The consequence is frightening, given that practically all European countries, under the impetus of the European Commission, are blindly embarking on the all [wind + photovoltaic]:

The common mode systemic risk of all [wind + photovoltaic] is increasing throughout Europe! This will annihilate any possibility of country to country mutual assistance via the interconnections which are meanwhile being reinforced at great expense; there is a risk that everyone will have an electricity shortage at about the same time: there will then be nothing to trade!

There are only two safeguards at the proper scale:

* Either develop large-scale storage capacity able to cover at least ten days of wind shortage (a statistically observed fact) representing a minimum of 15 to 20 TWh storage for France. A considerable amount of energy, 150 to 200 times more than France's pumped hydroelectric energy storage (PHES) capacity. Such energy storage can be achieved only by using so-called "green" [*] synthetic gas fuels, i.e. hydrogen produced by water electrolysis with carbon-free electricity and methane obtained by methanation of CO2 with this hydrogen. But these solutions remain very expensive and no viable economical model is available for the moment, probably for a long time to come (see below, §4).

* Or keep sufficient dispatchable production means. Now, in the perspective of carbon neutrality, there is only one means of carbon-free production at the proper scale: nuclear power.

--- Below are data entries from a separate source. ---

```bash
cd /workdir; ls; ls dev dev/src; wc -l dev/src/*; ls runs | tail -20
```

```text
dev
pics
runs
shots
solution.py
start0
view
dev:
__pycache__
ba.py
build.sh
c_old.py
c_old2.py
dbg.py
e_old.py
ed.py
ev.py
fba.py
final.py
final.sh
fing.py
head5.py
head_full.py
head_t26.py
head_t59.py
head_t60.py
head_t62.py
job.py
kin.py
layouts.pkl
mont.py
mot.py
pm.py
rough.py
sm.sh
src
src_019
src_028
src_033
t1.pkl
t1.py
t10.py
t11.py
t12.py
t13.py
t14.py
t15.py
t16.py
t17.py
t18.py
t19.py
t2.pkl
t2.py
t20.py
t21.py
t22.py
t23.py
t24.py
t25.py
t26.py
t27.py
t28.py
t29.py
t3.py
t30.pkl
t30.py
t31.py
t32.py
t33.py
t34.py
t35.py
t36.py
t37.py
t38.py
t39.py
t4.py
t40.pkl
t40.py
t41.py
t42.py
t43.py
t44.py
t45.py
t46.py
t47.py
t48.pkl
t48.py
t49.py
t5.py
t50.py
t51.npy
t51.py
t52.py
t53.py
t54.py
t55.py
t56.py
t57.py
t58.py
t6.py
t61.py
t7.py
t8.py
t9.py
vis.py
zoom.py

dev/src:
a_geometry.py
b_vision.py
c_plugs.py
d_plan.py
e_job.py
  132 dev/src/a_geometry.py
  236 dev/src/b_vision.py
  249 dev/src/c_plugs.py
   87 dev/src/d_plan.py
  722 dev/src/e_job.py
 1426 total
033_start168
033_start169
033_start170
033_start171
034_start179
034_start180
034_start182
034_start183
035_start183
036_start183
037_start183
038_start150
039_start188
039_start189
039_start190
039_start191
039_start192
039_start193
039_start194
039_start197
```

Note: another option is often put forward: demand withdrawal/deferment. This lever should certainly not be neglected (none should be), especially in the event of strong constraints on supply and for short periods of time but its potential is limited as things stand. In 2018 ([4] and [5]), the average withdrawal volume obtained from industrial customers via RTE's "Balancing Mechanism" was 727 MW. In April 2019, RTE indicated that a special effort on this issue would allow to reach a pool of around 1 GW and that, by extending the mechanism to households, an additional 600 to 700 MW should be accessible by 2022-2023. This brings the total to less than 2 GW, or less than 2 % of the peak demand. The longer-term prospects are still to be determined.

3 - Impact on Security of Supply of Decommissioning Fourteen 900 MW Reactors

The question here is to compare the certain loss of dispatchable and guaranteed power caused by decommissioning the 14 reactors to the capacity increase of a variable power fleet [wind + photovoltaic] supplying the same annual energy as the 14 reactors, in the 10 % of critical cases during which the wind power falls to less than 10 % of its installed capacity, i.e. 36 days/year on average.

Detailed calculations are presented in Appendix 2. They show that to produce as much electricity as fourteen 900 MW reactors, approximately 56 GW [wind + photovoltaic] capacity have to be installed. The result:

Replacing fourteen 900 MW nuclear reactors, i.e. 12.6 GW, with 56 GW wind + photovoltaic reduces the power available for the grid by some ten GW (9 to 11 GW depending on the real wind residual capacity factor - less than 10 % in any case) compared to the 14 reactors and their "normal" availability (on the order of at least 90 %) for this period.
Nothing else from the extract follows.